Patrik le resumió su visita al hospital.

– Pero ¿tú te explicas cómo es posible que los análisis no hayan dado ningún resultado positivo? Sabemos que la persona a la que buscamos es pariente de Johannes, pero no es ni Jacob, ni Gabriel, ni Johan ni Robert, y teniendo en cuenta el tipo de prueba, podemos excluir de antemano a las mujeres. ¿Alguna idea?

– Bueno, le he pedido a Annika que intente averiguar si Johannes tuvo algún hijo más en el pueblo.

– Me parece sensato tal y como se supone que era; lo anormal sería que no tuviera hijos ilegítimos aquí y allá.

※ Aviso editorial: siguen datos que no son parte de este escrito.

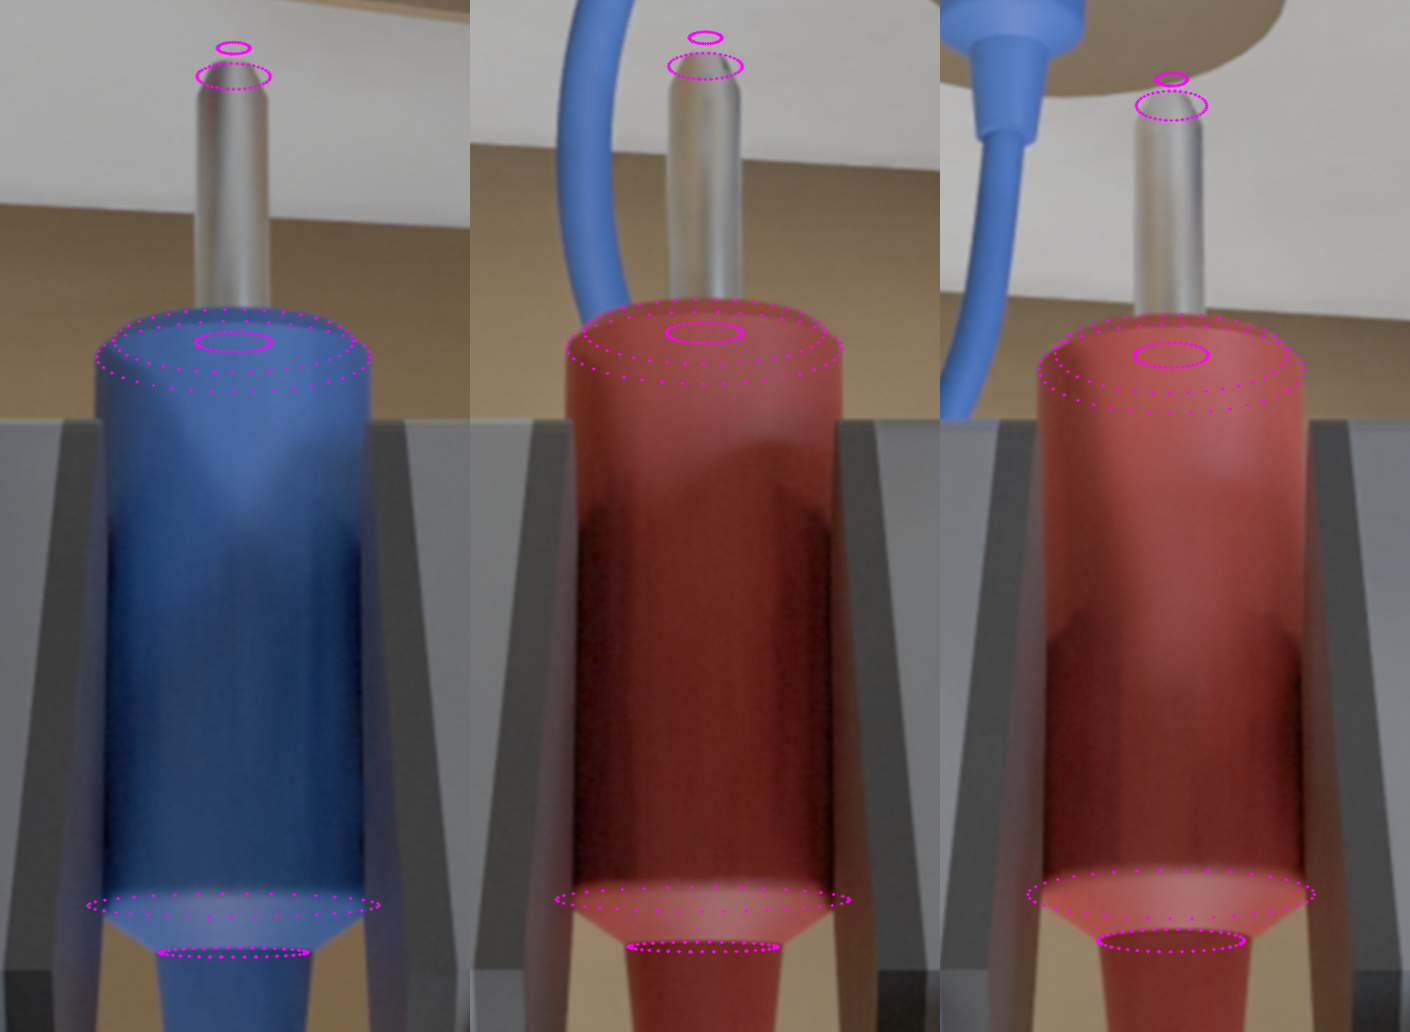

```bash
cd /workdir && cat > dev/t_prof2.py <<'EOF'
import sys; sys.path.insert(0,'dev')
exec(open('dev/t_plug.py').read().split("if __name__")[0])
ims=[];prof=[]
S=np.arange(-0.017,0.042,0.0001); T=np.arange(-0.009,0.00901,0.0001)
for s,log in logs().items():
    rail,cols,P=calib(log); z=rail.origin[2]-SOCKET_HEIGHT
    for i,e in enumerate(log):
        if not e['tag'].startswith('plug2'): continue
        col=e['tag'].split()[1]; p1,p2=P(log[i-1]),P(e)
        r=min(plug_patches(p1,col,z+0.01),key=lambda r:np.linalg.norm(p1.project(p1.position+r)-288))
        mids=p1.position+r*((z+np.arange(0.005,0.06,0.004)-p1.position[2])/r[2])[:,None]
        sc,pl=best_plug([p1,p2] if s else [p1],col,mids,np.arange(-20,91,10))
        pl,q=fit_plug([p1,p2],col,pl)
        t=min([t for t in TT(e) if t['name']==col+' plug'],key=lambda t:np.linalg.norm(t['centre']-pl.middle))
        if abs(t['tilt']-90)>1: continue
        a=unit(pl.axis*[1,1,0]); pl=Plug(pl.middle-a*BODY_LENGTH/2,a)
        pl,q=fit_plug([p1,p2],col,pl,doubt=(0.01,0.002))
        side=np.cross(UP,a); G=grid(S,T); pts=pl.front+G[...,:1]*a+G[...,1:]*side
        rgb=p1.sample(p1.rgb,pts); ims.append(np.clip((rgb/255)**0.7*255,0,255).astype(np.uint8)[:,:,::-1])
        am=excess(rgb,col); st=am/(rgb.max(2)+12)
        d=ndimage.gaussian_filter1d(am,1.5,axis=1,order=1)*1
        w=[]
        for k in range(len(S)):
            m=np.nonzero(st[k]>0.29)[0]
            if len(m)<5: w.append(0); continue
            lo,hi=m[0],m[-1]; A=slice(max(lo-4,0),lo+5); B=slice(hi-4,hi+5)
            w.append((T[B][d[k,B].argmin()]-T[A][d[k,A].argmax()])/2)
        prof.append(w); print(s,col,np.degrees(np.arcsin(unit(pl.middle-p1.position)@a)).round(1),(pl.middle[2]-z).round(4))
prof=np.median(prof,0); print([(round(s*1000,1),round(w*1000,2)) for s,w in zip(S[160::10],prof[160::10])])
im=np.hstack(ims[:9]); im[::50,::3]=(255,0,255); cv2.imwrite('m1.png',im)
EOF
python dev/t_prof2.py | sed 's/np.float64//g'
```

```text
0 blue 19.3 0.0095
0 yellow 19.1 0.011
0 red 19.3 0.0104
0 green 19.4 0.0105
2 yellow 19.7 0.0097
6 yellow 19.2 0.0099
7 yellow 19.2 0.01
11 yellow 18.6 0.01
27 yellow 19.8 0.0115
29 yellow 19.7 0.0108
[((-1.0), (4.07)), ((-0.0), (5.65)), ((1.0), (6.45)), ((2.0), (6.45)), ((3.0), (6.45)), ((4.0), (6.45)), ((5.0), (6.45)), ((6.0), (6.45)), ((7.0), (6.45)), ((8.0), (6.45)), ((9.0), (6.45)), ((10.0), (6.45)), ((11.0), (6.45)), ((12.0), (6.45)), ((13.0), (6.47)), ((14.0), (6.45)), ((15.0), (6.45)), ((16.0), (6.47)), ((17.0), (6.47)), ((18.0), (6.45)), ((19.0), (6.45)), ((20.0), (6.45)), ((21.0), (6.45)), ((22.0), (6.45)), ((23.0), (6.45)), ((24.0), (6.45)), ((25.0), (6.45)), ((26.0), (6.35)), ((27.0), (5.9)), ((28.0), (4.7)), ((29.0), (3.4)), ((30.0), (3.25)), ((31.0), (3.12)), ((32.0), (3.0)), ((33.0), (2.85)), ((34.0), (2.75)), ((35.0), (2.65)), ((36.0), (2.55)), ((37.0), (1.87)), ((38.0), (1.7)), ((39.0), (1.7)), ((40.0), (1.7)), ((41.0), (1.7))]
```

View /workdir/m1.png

– ¿Qué opinión te merece a ti la teoría de que quien atacó a Johan sea la misma persona que ahora tiene a Jacob? -preguntó Patrik antes de sorber muy despacio el café ardiendo.

– Desde luego, es una extraña coincidencia. Y tú, ¿qué piensas?

– Como tú, que sería muy extraño que no se tratase de la misma persona. Se diría que ha desaparecido de la faz de la tierra. Nadie lo ha visto desde ayer por la tarde. Te confieso que estoy muy preocupado.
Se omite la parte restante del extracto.